Riscatto dell'Umano

Con una radiografia della società americana, Vance Packard in un saggio di sociologia popolare ci fa una descrizione aquanto esauriente di taluni aspetti di quela realtà.

L'ultima sua pubblicazione è dedicata agli scalatori della piramide sociale, e cioè ai dirigenti in genere, che nel vicendevole sorpasso, non disdegnano mezzo alcuno, pur di eliminare il concorrente, presi come sono dalla smania di giungere il più alto possibile, sulla scala dei cosiddetti valori.

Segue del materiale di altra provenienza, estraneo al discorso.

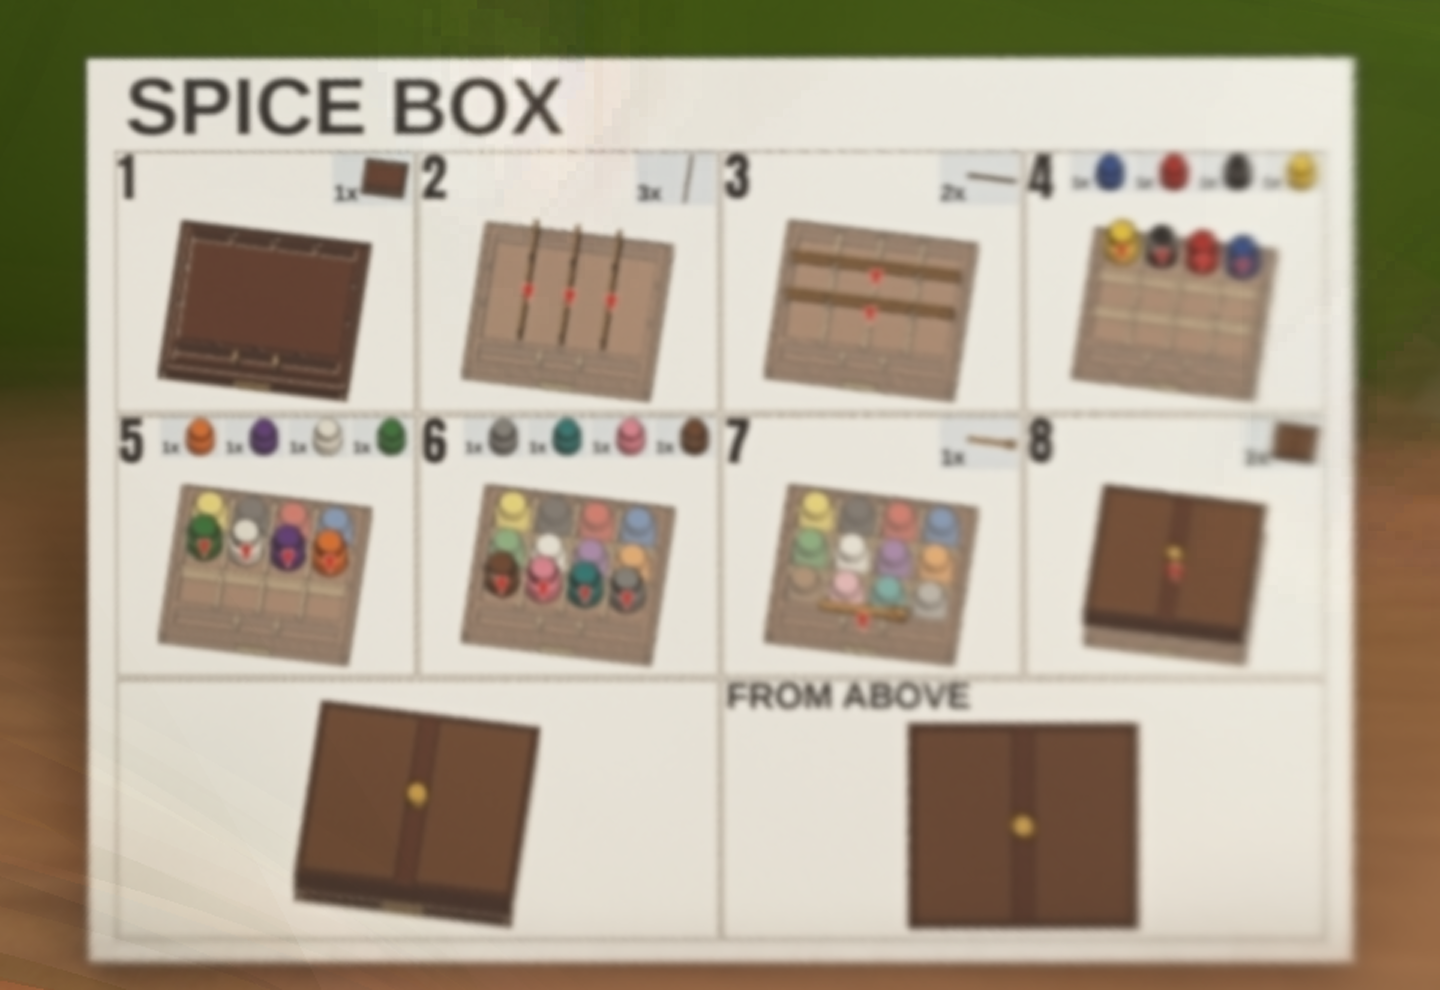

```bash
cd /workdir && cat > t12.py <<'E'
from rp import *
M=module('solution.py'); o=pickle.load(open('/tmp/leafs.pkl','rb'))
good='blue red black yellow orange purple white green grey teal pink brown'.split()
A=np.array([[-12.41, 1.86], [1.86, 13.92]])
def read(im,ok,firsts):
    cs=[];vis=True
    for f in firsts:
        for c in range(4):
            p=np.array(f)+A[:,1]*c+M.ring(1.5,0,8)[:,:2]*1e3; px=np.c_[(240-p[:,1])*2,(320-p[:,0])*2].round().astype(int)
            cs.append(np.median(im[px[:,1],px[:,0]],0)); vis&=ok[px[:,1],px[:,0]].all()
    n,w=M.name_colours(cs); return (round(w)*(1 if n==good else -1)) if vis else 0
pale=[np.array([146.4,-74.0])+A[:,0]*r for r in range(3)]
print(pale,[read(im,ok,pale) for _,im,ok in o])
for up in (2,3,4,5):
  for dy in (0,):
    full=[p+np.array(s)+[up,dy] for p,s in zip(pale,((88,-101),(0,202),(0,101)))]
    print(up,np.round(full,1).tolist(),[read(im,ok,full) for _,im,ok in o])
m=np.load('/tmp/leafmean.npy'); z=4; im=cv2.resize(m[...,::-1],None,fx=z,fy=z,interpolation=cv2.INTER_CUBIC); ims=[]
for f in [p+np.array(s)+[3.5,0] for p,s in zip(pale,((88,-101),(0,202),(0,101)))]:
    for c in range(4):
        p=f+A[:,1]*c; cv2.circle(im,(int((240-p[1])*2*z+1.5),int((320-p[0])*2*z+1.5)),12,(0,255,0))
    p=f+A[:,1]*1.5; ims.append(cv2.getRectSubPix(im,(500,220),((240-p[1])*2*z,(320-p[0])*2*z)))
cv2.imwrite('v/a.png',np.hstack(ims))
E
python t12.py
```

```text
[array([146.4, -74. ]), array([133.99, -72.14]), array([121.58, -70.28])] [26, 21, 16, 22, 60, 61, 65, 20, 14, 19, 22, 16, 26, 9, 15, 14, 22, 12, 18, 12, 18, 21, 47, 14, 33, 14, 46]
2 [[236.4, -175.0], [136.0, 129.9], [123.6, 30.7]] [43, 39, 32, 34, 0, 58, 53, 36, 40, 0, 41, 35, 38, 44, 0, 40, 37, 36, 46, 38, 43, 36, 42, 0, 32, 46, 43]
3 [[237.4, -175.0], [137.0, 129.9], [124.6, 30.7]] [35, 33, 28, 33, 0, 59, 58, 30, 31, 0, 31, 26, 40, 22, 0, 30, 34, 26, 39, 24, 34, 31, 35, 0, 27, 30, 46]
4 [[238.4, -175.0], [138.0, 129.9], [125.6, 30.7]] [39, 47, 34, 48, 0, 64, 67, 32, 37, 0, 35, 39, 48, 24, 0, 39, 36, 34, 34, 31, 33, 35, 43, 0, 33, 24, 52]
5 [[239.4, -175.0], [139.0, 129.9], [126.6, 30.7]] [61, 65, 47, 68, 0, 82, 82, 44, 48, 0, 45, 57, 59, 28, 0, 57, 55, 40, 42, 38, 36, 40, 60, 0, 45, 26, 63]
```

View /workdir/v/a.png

In un paese dove l'intera popolazione è in bala del più vieto conformismo, incapace di scelta alcuna, e gli uomini vivono come polli di un enorme allevamento, ingabbiati nelle stie del capitalismo, privi di un'ideologia qualsiasi, con la retorica del businessman, così prossima a quella del gangster, succubi della pubblicità che impone loro una melensa idolatria dei consumi, gli scalatori della piramide, veri e propri cacciatori di teste, trovano nell'ambiente disumanizzato di tale società meccanica, gli addentellati per arrampicarvisi, nell'assenza di scrupoli, nella dilagante mediocrità di un'eccessiva razionalizzazione, nel managerismo, nell'uso indiscriminato della psicotecnica come metro di valutazione delle capacità intellettive dell'uomo, nel servilismo di una epoca che suol richiamarsi ad un tipo di libertà anch'essa sfornata come una merce dalla squallida civiltà dei monopoli.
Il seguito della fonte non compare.